EmitenNews.com - Pemerintah bakal menaikkan target setoran kepabeanan dan cukai pada 2026, dari rancangan awal Rp334,30 triliun, menjadi Rp336 triliun. Bagusnya, Menteri Keuangan Purbaya Yudhi Sadewa memastikan, cara untuk mengejar target besar itu, tak harus dengan menaikkan tarif, termasuk tarif cukai rokok.

"Pendapatan cukai itu nggak harus tarifnya naik," kata Menkeu Purbaya Yudhi Sadewa. di Gedung Parlemen Senayan, DPR, Jakarta, Selasa (23/9/2025).

Pemerintah memastikan, kebijakan tarif cukai hasil tembakau (CHT) pada 2026 akan diarahkan untuk menjaga keberlangsungan industrinya.

Dalam satu dua hari ke depan, Menkeu Purbaya akan menemui asosiasi industri rokok untuk meramu kebijakan CHT pada tahun depan.

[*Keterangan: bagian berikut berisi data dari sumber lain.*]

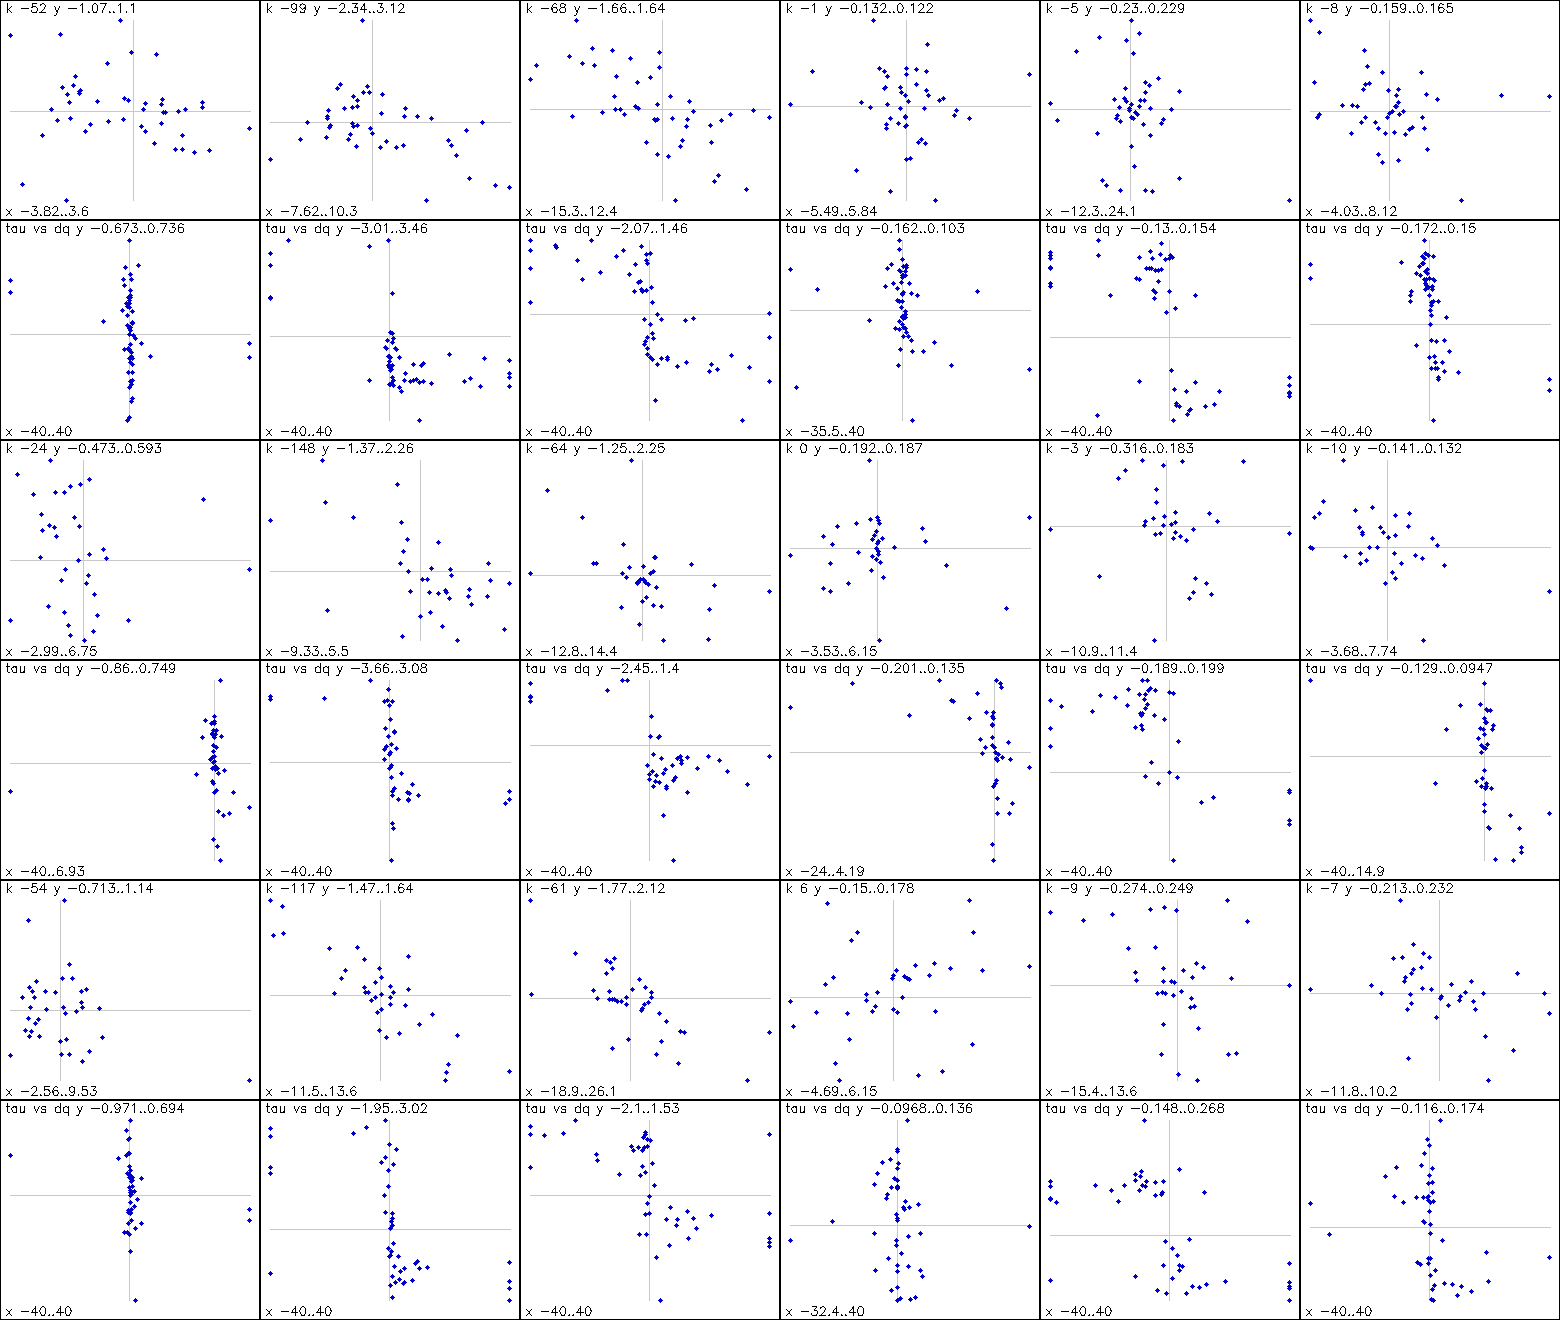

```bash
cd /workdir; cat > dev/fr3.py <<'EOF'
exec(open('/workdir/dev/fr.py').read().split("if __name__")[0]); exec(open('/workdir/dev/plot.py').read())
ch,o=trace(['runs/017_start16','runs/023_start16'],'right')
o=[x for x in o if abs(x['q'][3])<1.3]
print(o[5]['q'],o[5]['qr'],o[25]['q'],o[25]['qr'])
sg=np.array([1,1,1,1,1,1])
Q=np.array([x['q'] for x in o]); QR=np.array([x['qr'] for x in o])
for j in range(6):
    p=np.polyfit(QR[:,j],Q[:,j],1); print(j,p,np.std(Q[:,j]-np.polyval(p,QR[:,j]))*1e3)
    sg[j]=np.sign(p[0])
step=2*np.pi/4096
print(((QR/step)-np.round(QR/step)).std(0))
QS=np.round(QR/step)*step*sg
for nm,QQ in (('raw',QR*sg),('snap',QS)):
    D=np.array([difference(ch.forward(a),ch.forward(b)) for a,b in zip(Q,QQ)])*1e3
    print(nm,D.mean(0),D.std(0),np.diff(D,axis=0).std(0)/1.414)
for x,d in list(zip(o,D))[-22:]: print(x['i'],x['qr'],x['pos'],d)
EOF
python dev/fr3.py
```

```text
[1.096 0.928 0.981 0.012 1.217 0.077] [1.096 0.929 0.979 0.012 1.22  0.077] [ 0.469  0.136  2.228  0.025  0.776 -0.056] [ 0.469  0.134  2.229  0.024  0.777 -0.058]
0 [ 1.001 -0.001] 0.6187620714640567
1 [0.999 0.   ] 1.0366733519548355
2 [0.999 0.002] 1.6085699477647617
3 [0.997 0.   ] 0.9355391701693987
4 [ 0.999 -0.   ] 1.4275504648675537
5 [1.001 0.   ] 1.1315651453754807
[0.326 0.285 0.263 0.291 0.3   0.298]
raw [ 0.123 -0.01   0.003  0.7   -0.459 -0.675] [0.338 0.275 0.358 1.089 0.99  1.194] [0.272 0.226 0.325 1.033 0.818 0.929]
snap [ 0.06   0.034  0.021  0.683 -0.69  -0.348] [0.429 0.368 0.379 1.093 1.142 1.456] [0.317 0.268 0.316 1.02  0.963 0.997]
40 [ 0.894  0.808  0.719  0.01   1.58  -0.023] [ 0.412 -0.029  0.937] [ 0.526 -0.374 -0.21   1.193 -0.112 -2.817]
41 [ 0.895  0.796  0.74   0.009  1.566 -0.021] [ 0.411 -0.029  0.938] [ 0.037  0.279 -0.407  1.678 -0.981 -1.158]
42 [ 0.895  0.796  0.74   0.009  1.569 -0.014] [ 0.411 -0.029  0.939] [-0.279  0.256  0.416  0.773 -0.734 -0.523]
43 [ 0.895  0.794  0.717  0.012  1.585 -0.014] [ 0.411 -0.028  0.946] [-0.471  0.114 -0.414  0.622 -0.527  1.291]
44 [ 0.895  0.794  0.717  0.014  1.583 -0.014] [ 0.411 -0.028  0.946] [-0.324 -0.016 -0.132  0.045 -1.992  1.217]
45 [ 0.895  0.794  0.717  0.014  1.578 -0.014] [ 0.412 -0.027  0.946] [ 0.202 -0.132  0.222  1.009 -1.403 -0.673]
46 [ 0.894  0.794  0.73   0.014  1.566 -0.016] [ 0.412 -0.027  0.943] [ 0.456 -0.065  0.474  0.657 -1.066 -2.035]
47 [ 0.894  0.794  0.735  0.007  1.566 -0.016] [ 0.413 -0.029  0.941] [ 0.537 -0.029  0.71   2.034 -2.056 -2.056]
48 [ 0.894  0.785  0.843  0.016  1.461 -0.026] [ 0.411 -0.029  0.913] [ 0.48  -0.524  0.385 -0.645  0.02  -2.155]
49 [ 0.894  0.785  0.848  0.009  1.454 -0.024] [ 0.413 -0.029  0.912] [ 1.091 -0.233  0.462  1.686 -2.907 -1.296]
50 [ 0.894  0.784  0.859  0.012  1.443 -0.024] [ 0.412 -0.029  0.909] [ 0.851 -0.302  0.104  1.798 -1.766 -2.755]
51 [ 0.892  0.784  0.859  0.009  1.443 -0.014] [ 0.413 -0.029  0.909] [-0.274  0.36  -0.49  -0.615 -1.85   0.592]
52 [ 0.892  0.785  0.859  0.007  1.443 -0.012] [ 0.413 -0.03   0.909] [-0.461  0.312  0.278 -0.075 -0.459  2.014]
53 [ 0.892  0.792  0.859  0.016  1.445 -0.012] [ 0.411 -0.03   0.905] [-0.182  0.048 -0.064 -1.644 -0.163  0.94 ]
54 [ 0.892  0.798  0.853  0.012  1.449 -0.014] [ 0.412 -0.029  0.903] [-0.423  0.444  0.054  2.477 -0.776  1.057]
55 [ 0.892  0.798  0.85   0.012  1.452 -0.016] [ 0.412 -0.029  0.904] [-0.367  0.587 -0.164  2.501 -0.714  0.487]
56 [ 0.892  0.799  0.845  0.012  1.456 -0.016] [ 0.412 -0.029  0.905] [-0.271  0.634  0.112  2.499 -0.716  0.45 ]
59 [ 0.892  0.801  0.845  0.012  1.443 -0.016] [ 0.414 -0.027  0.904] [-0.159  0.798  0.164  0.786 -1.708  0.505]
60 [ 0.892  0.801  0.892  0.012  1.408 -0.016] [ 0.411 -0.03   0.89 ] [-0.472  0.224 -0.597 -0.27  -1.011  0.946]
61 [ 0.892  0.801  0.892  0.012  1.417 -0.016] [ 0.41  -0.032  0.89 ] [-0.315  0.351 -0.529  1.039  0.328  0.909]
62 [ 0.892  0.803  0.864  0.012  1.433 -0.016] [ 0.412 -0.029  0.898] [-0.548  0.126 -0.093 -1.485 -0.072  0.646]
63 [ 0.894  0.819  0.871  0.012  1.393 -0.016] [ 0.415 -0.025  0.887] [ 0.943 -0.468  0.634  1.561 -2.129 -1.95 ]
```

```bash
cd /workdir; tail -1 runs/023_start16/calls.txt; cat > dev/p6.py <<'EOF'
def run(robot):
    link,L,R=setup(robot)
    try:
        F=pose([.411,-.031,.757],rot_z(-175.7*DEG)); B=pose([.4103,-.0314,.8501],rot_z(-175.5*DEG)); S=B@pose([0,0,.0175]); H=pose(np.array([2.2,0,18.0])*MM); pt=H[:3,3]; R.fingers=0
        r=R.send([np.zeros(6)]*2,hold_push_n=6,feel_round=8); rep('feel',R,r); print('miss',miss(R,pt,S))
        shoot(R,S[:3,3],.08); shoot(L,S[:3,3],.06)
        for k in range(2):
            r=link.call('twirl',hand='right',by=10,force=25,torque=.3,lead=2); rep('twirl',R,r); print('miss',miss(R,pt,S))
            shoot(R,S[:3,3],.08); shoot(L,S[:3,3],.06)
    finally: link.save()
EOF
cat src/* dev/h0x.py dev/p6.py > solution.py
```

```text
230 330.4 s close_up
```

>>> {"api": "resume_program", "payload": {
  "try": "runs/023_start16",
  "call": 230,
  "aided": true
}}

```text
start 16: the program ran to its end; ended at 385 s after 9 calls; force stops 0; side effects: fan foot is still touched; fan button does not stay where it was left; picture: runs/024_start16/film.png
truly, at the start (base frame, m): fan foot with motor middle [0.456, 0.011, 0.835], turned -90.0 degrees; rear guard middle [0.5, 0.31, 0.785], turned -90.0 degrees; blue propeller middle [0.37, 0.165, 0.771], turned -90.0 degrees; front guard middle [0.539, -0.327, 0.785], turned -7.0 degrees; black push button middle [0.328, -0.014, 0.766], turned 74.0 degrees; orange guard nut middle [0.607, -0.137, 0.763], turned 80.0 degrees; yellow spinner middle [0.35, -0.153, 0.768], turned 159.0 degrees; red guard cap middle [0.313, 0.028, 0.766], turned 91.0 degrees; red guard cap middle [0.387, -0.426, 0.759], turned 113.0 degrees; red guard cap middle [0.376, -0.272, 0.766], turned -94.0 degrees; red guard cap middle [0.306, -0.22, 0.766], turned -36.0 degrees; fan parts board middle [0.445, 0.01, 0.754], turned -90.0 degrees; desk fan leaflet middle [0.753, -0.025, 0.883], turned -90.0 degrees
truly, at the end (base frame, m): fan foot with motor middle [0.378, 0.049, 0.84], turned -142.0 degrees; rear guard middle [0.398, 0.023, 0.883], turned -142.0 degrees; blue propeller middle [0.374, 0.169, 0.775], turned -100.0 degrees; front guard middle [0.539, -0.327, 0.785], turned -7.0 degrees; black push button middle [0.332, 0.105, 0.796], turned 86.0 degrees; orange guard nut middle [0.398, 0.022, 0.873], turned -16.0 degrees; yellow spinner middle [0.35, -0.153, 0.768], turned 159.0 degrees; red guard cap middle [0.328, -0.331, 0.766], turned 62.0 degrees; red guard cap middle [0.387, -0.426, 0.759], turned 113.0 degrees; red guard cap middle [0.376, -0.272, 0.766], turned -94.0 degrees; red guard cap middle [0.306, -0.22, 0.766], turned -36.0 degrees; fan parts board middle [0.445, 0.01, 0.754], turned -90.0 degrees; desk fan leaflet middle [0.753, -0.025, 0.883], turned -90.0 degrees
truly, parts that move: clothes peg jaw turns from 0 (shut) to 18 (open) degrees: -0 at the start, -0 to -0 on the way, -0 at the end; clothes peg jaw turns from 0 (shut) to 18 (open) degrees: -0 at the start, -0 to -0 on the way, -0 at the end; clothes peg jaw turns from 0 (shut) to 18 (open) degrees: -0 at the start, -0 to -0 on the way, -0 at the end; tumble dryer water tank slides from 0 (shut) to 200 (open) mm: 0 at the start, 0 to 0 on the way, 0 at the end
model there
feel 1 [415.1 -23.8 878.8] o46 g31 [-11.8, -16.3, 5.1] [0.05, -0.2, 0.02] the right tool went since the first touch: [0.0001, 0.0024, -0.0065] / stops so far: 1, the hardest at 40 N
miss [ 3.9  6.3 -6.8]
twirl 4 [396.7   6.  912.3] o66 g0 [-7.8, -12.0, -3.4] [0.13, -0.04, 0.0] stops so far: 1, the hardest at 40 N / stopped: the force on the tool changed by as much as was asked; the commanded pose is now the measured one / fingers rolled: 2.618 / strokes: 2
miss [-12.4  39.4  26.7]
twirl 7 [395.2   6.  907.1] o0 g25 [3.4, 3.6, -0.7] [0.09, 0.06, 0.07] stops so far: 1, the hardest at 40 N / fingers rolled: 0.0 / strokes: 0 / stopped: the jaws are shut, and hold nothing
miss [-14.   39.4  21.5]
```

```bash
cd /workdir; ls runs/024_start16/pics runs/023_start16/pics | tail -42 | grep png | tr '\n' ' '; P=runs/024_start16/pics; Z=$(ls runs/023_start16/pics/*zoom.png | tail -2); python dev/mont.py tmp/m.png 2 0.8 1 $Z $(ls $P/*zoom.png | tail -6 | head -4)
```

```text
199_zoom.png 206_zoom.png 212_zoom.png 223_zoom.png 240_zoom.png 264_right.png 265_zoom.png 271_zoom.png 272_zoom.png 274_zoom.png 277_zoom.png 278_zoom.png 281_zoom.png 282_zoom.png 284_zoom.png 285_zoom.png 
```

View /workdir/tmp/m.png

Ia memastikan, pemerintah akan menerapkan kebijakan CHT menyesuaikan kondisi industri.

"Yang penting adalah menjaga, jangan sampai mematikan industri rokok domestik, sementara industri rokok di Cina hidup, gara-gara mereka yang mensuplai kita," tuturnya.

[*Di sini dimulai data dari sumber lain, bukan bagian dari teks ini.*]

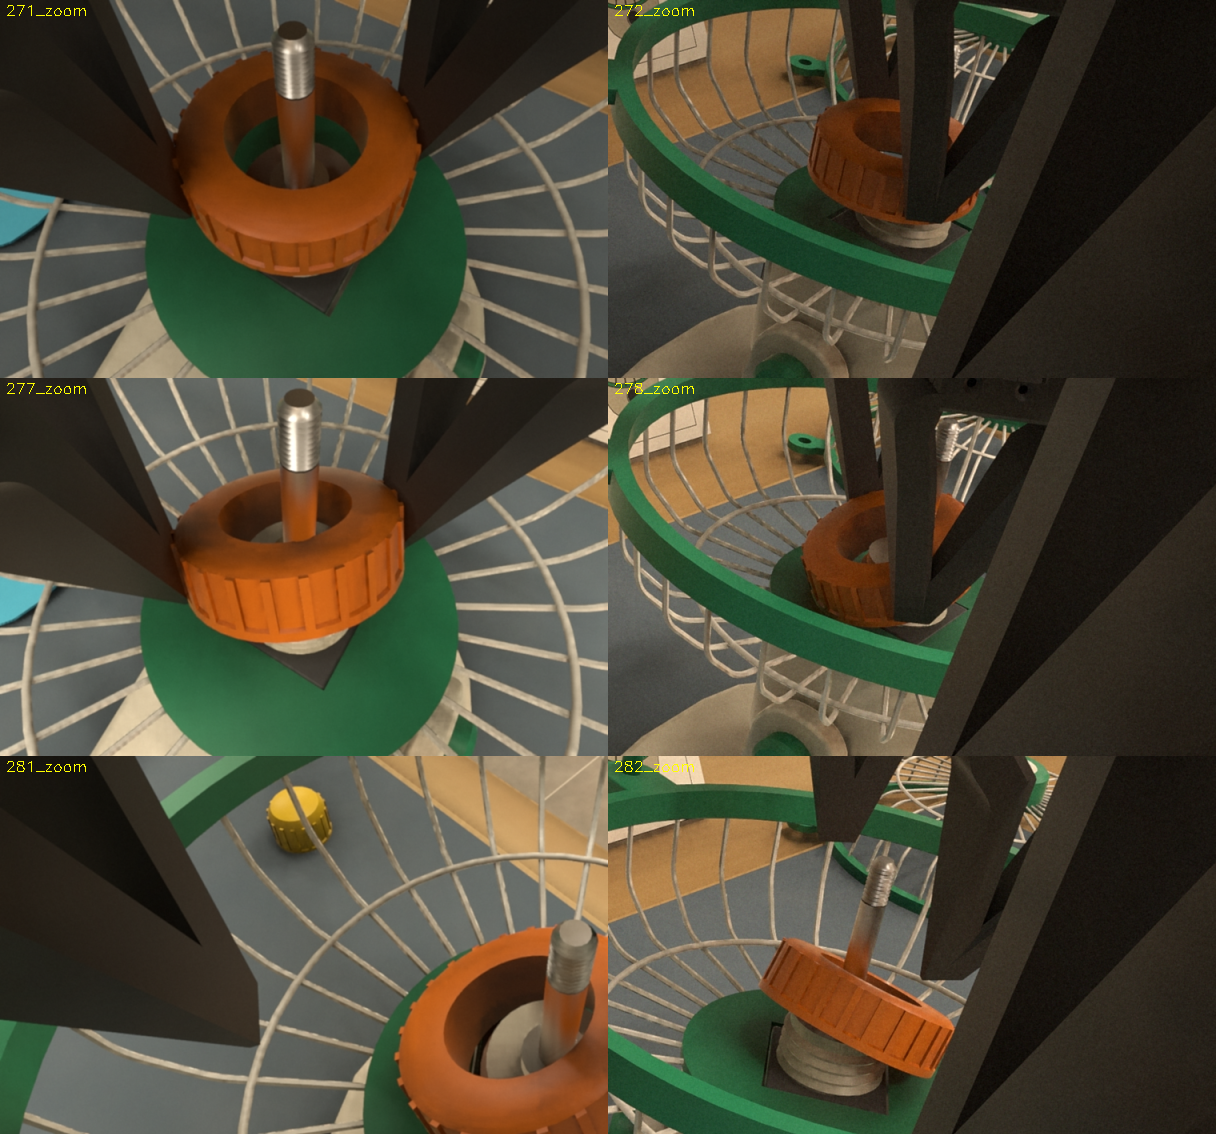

"Jadi nanti biar saya ketemu dengan mereka dulu (industri hasil tembakau), biar mereka janji sama saya apa aja," tegasnya.

Kalangan DPR juga mendorong pemerintah untuk tidak mengejar target cukai hanya dengan melalui cara menaikkan tarif. Kepala Badan Anggaran (Banggar) DPR Said Abdullah misalnya, meminta Menkeu Purbaya semakin menyederhanakan layer atau lapisan tarif cukai. Dengan begitutak ada lagi permainan produksi rokok hanya untuk mendapat tarif yang lebih rendah.

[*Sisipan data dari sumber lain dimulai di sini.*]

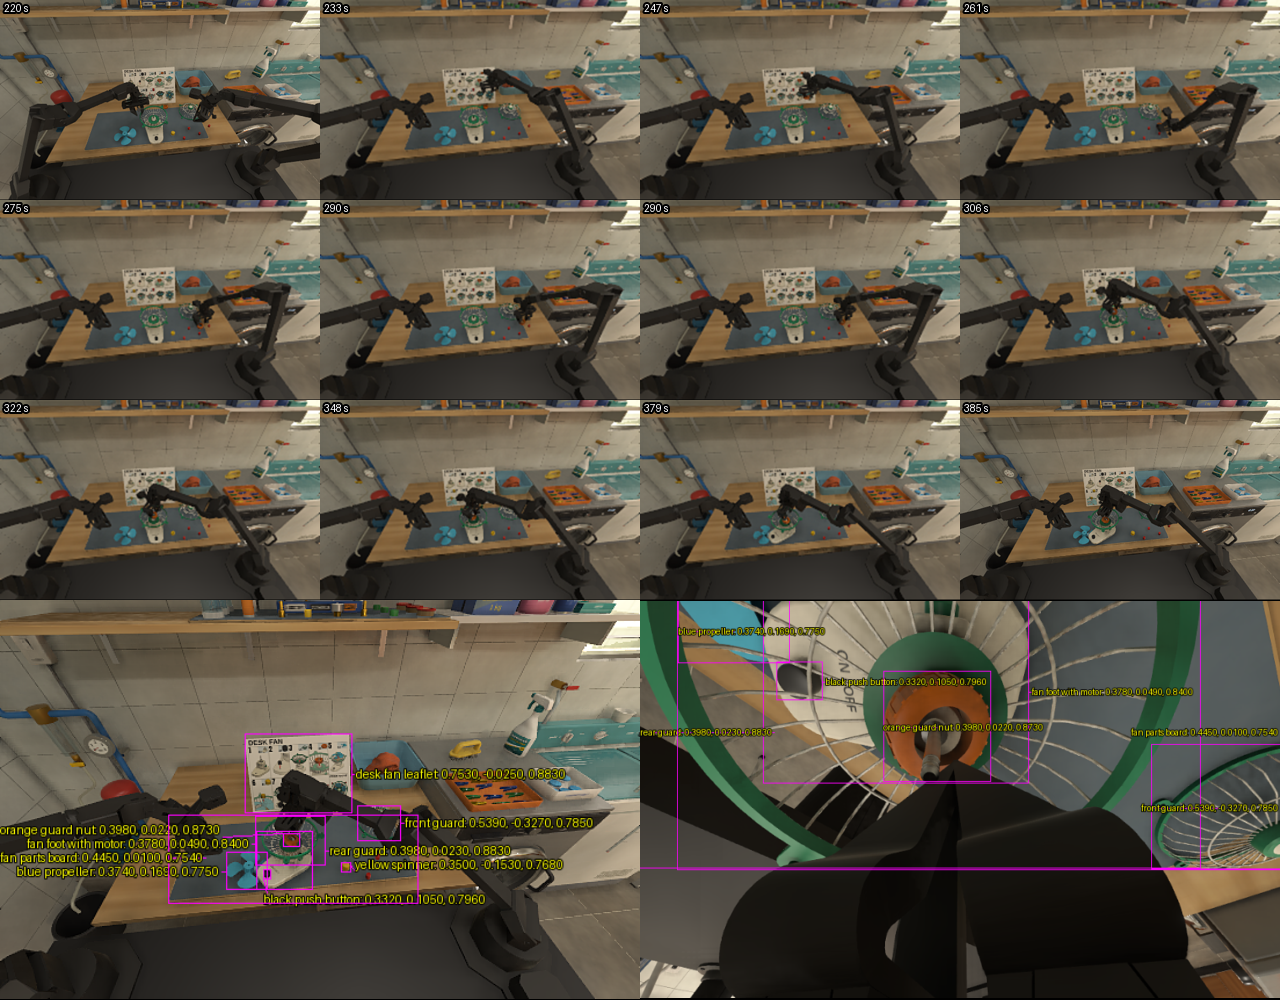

"Permainannya semuanya di situ, di layernya saja sebenarnya. Kalau layernya semakin dibuka lebar, yang menengah ke bawah itu akan hidup. Tapi kalau layernya dipersempit, yang di bawah gerakannya susah," ucap politikus PDI Perjuangan itu.

Pemerintah menaruh perhatian khusus pada trend konsumsi rokok

Sementara itu, pemerintah menaruh perhatian khusus pada trend konsumsi rokok di Indonesia. Tercatat konsumsinya bergeser ke rokok murah atau yang disebut sebagai downtrading. Trend ini berdampak pada penerimaan cukai semester I-2025 yang mengalami pertumbuhan 7,3% menjadi Rp109,2 triliun.

"Khususnya pergeseran konsumsi dari sigaret kretek mesin ke sigaret kretek tangan atau jenis rokok dengan harga lebih terjangkau turut menjadi faktor yang mempengaruhi dinamika tersebut," ujar Direktur Jenderal Bea dan Cukai Kementerian Keuangan Djaka Budhi Utama dalam Rapat Dengar Pendapat dengan Komisi XI DPR RI, beberapa waktu lalu.

Data produksi rokok dan penerimaan negara menunjukkan adanya pergerakan, saat penerapan tarif cukai hasil tembakau dilakukan. Ditjen Bea Cukai tahun 2022 mencatat penerimaan cukai hasil tembakau Rp218,3 triliun. Produksinya mencapai 323,9 miliar batang dengan kenaikan tarif 12% saat itu.

Setahun kemudian, produksinya menurun 318,1 miliar batang. Ini membuat penerimaan cukai juga menurun Rp 213,5 triliun, saat kebijakan juga menaikkan tarif 10%.

Penurunan kembali terjadi pada 2024. Tercatat 317,4 miliar batang, namun sebaliknya peningkatan penerimaan naik menjadi Rp216,9 triliun dengan level tarif masih 10%.

Tahun ini, pemerintah tak menaikkan tarif Cukai Hasil Tembakau atau CHT. Namun hanya menetapkan perubahan harga jual eceran rokok.

Saat bersamaan, produksi rokok terus menurun hingga Semester I-2025. Saat itu hanya 142,6 miliar batang dibandingkan 146,18 miliar batang pada periode yang sama tahun sebelumnya.

Produksi rokok per Juni 2025 hanya 24,8 miliar batang. Angka itu turun dibandingkan Mei sebanyak 5,7% dan 3,2% pada periode yang sama tahun lalu.